My next read is more academic in character, Inventing Temperature: Measurement and Scientific Progress by Hasok Chang. As an undergraduate chemical physics student, temperature was important to me. On the chemistry side of the equation, increasing the temperature of a reaction by 10 degrees doubles its rate. Statistical mechanics forms the core of chemical physics, and this is very much about temperature and equilibrium. In a laser, light is emitted when population inversion is achieved which some describe as negative temperature. It’s fair to say that measuring temperature is one of the core activities of any physical scientist, even if all you are trying to do is keep your experiment at a fixed temperature.
The book starts with a discussion of the fixed points used in thermometry. For the familiar Celsius temperature scale these are (crudely) the melting point of ice and the boiling point of water. The temperature difference between these two fixed points is divided into 100 equal divisions, and the scale can be extrapolated above and below these fixed points.
But this isn’t so easy, it isn’t necessarily a given that ice always melts and water always boils at the same temperature – superheating and supercooling are things that will dog you, particularly if you take great care with your experiments! In a theoretical sense we now know that melting and boiling happen at fixed temperatures under fixed conditions. Experimentally exactly how you set your water boiling and your ice melting can change the temperature at which they appear to melt or boil. In the early days of temperature measurement these questions were all consuming and took many years to resolve.
Another question is “what does it mean to measure temperature"?”. Chang proposes a Principle of respect in the development of measurement and also epistemic iteration. That is to say that the development of the measurement of temperature is guided – respects – our perception of temperature but is not dominated by it. Sometimes our perception of temperature is wrong, epistemic iteration allows us to correct that perception or at least make our measurement correct. If you’d like an example of an incorrect temperature perception try testing the same water having run your hand under hot and cold taps – we perceive a different temperature even when there is no difference.
The next step in the process of measuring temperature is trying to make a linear scale which does not depend on the precise nature of the thermometer you use. This is difficult to achieve without having a clear idea of what temperature is. Linked to this is the problem of what the best “working fluid” is for your thermometer – although we are familiar with mercury and alcohol thermometers, from a scientific point of view “air thermometers” are the best behaved. To a 20th century physicist this is unsurprising but in the late 18th and early 19th century this was not obvious. Furthermore, air was more difficult to work with.

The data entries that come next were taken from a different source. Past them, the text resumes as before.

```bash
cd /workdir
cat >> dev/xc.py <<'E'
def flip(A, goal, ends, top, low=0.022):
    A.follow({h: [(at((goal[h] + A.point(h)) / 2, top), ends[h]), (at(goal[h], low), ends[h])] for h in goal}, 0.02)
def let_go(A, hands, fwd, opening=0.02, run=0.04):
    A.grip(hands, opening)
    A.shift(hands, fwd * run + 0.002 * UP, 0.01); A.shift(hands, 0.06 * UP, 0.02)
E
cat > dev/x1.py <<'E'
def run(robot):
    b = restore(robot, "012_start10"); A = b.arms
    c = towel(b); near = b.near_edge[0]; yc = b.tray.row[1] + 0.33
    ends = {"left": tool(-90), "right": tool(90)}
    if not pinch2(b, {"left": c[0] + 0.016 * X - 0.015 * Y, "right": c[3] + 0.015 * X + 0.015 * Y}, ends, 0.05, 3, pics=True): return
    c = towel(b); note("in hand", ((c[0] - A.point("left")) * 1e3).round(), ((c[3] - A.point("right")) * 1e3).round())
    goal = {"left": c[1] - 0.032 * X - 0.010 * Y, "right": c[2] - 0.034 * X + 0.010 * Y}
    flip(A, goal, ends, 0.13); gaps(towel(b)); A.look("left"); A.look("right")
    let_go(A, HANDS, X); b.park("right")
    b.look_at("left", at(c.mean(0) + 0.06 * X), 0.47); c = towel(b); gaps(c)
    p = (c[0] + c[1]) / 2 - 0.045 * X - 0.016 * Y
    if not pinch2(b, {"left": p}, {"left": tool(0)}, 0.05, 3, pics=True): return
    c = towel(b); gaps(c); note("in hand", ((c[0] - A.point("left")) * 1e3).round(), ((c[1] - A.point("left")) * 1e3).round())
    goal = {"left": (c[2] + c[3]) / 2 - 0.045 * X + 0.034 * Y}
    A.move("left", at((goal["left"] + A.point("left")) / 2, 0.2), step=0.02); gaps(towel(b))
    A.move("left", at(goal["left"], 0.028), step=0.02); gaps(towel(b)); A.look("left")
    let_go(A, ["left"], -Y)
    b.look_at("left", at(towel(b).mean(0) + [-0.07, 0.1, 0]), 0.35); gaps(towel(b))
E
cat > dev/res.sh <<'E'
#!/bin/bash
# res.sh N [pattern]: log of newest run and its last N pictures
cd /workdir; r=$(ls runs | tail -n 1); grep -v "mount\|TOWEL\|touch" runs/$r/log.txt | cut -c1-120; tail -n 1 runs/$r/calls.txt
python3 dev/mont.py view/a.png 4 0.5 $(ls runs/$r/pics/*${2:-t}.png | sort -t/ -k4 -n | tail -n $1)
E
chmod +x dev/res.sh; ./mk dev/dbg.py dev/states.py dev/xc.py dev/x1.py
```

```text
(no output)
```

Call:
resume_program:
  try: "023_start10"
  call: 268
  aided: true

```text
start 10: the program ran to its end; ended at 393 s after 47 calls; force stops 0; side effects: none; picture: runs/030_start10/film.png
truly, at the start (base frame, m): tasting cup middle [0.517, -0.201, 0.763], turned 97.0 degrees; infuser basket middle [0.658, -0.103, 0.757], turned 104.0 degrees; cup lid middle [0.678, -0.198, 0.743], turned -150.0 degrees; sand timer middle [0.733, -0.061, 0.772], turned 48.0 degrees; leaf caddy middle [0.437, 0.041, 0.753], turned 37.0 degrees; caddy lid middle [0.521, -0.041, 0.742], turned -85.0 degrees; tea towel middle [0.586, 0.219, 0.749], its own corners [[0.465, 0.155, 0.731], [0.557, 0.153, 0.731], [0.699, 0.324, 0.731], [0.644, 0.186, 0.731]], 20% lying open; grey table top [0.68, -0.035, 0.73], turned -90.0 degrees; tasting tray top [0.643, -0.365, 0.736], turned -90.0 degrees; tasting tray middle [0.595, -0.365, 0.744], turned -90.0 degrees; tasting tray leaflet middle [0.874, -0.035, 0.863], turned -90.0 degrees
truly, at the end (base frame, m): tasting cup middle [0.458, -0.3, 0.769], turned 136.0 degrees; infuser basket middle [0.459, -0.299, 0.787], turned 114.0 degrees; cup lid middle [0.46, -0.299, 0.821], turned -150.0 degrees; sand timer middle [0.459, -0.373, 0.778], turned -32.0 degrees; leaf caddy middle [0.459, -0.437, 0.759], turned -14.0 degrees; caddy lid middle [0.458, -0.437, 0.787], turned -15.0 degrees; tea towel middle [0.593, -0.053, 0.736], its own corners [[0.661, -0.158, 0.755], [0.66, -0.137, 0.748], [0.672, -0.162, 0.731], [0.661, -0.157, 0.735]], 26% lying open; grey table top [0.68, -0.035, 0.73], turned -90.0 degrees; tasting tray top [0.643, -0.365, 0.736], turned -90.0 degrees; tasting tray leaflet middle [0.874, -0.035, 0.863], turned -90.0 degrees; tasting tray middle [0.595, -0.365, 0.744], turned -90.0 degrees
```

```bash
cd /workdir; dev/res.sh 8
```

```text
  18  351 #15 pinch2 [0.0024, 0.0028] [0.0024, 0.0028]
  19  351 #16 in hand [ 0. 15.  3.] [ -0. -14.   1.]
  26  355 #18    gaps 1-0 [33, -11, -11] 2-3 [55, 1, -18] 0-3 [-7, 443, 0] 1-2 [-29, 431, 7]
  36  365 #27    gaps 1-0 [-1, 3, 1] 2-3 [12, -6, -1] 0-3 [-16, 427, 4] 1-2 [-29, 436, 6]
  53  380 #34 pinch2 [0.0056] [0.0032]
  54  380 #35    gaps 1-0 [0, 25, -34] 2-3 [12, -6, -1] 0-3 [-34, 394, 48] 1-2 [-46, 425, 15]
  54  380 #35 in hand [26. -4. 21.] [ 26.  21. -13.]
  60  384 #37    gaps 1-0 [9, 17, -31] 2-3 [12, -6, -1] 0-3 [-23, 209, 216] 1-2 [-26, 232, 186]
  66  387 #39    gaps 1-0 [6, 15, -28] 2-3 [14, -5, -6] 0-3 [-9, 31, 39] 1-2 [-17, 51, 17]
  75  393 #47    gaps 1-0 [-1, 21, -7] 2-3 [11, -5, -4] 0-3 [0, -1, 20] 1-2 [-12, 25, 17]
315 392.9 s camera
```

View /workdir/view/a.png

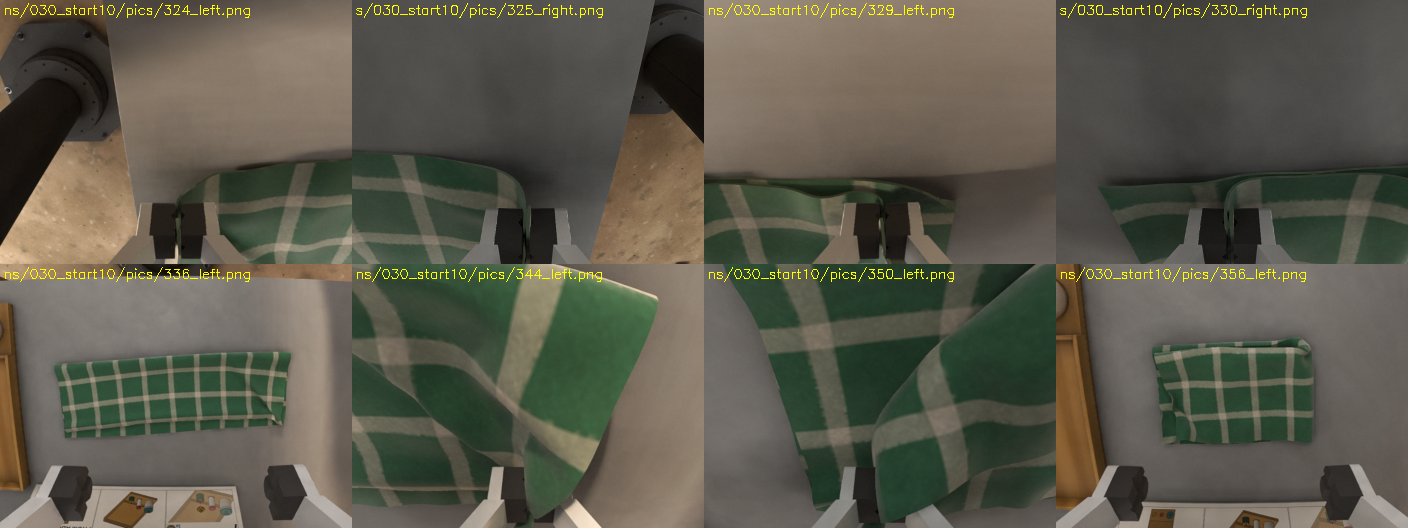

After considering the problem of the linearity of the temperature scale Chang turns to temperatures far above and below the fixed points of the scale, below where mercury freezes and above where glass melts. The challenge at low temperatures was attaining low temperatures, the challenge at high temperatures was finding any sort of device that could survive and keep working at high temperatures. For a long time a pyrometer invented by Josiah Wedgewood was used which relied on measuring the shrinkage of clay pellets as a measure of temperature. Joining this temperature scale to one measured at lower temperatures with conventional thermometers was hard.
Finishing the specific sections on measuring temperature is a chapter on theoretical considerations, focusing on the work of Joule and Thomson. Who established an absolute temperature scale, and under what circumstances a gas could be used to measure such a scale. Epistemic iteration plays a part here as the combatants need to find a concrete system to demonstrate an abstract principle, and show that their concrete system is close to being abstract!
The book ends with two chapters on more general matters in the history and philosophy of science. The first of these is on Chang’s view of how science progresses. The second is on what Chang calls “complementary science”, how the history and philosophy of science could lead to an increase in scientific knowledge. In my view scientific progress would likely be improved if students were taught better in the history of their subject.
I found this book fascinating, as far as I can recall I came across a much abbreviated form of some of this work during my A-levels when I wasn’t really able to appreciate the scale of the challenge in the now simple act of measuring temperature. Once at university measuring temperature was a given but I gained a more sophisticated understanding of what temperature meant – an understanding that was based on theories developed in the late 19th century.